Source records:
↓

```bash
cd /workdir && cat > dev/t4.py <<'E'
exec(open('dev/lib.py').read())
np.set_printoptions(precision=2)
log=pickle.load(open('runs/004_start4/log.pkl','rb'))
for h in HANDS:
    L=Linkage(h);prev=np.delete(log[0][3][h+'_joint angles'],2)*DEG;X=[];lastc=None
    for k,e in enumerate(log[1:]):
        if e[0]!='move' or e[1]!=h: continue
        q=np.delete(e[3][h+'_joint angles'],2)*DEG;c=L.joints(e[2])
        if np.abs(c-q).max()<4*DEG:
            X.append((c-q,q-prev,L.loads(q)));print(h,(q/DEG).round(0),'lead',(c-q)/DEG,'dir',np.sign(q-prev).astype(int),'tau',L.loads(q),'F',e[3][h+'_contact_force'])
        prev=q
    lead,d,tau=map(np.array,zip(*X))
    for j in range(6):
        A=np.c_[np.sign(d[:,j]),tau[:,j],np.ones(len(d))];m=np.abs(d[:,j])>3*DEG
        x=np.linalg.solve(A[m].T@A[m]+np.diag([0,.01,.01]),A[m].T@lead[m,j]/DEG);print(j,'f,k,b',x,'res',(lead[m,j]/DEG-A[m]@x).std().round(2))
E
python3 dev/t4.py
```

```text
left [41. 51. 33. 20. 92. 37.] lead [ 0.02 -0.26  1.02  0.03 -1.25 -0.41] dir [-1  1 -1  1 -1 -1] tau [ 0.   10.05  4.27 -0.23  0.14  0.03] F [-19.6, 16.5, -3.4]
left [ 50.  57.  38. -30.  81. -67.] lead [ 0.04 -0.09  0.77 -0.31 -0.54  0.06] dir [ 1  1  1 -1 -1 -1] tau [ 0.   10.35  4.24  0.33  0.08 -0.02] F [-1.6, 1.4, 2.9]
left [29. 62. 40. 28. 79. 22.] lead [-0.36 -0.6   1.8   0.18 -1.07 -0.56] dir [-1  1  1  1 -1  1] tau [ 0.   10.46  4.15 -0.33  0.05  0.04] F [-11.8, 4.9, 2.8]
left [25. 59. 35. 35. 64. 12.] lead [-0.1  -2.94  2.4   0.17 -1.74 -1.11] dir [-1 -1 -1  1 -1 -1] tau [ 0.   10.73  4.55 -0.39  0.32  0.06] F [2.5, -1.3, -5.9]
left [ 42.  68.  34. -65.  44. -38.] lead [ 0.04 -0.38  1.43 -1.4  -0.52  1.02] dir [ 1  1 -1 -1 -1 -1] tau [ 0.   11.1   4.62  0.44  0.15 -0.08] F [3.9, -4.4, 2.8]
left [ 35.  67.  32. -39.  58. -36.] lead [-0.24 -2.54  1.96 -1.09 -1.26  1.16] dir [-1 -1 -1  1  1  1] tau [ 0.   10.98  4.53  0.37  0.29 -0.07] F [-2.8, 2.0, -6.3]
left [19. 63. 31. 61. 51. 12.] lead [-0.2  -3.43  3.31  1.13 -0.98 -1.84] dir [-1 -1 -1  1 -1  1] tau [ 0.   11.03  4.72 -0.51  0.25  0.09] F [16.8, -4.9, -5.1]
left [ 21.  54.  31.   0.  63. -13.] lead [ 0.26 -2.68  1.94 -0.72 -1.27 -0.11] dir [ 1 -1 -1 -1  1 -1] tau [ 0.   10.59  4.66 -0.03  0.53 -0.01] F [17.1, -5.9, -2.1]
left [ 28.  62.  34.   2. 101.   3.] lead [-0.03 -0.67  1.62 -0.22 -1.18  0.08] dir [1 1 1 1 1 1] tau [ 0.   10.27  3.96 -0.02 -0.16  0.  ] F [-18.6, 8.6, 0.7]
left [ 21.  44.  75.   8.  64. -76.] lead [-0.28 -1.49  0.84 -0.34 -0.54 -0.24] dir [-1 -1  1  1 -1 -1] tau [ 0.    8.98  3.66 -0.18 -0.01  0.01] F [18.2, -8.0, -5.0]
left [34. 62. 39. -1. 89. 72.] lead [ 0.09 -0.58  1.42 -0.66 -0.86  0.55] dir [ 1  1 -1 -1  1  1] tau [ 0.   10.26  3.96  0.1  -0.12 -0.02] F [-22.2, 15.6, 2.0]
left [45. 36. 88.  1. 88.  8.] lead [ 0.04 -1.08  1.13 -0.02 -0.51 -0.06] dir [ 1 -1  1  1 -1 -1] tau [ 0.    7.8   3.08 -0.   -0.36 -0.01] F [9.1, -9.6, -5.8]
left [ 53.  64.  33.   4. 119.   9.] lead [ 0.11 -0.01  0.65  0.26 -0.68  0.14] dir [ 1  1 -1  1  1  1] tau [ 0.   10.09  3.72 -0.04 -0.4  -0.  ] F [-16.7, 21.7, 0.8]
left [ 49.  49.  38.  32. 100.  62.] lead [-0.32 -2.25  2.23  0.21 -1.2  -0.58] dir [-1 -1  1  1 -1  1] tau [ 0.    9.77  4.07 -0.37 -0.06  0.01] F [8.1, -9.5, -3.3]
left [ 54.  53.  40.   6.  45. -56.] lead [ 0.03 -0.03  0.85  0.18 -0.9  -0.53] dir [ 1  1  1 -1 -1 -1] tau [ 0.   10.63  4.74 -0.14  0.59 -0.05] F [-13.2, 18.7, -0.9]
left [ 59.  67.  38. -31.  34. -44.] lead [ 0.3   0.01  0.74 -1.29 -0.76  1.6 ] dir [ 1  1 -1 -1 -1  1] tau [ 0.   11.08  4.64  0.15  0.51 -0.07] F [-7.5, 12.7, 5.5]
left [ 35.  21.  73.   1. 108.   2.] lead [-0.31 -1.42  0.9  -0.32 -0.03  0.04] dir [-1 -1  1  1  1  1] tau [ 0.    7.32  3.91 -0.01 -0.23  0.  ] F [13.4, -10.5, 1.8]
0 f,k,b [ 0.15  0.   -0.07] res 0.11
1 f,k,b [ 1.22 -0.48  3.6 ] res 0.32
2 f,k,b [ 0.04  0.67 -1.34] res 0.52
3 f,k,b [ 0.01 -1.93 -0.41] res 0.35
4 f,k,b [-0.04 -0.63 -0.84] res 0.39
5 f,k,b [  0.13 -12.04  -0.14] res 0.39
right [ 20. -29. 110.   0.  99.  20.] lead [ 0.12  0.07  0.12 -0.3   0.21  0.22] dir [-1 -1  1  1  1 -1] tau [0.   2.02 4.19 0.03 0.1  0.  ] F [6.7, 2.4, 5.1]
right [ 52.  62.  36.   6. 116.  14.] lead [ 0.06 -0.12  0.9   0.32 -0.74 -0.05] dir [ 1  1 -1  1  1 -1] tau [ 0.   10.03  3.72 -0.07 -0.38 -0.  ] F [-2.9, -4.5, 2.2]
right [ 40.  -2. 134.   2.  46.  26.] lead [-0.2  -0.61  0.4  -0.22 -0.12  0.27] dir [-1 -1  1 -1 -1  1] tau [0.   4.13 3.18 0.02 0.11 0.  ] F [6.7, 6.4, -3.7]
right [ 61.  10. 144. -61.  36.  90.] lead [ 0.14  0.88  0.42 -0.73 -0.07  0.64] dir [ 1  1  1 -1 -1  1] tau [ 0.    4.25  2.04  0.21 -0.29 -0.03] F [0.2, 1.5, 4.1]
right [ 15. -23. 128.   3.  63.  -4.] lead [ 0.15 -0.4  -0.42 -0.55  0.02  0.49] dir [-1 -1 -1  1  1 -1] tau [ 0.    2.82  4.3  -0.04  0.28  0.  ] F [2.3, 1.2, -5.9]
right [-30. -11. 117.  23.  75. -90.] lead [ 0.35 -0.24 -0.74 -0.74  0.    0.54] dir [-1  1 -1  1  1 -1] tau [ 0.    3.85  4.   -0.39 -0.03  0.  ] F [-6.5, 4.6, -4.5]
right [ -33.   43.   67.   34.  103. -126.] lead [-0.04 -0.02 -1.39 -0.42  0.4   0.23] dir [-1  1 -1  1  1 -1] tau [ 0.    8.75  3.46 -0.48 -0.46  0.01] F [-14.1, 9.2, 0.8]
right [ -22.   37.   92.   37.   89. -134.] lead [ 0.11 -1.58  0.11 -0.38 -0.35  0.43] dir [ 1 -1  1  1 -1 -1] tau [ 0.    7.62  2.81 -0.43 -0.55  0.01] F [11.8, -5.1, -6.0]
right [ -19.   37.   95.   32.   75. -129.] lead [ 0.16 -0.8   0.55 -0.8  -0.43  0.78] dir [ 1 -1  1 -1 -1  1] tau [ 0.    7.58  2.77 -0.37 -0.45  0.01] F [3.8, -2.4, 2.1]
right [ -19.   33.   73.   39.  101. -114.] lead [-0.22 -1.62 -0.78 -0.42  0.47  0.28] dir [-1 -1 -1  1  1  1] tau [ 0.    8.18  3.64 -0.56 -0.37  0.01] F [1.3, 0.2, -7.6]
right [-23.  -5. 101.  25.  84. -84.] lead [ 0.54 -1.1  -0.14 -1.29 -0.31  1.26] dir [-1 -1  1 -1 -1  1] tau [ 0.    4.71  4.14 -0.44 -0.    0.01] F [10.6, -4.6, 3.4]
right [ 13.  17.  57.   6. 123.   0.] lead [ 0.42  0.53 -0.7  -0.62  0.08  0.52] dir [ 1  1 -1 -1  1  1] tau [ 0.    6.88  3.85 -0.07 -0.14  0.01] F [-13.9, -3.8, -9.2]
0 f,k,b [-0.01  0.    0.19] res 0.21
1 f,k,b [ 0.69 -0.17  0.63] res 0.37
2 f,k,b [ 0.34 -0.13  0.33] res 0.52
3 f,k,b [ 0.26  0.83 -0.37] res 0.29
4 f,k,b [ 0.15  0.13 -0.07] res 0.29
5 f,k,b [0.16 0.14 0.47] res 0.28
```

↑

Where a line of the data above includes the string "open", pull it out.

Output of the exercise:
exec(open('dev/lib.py').read())
log=pickle.load(open('runs/004_start4/log.pkl','rb'))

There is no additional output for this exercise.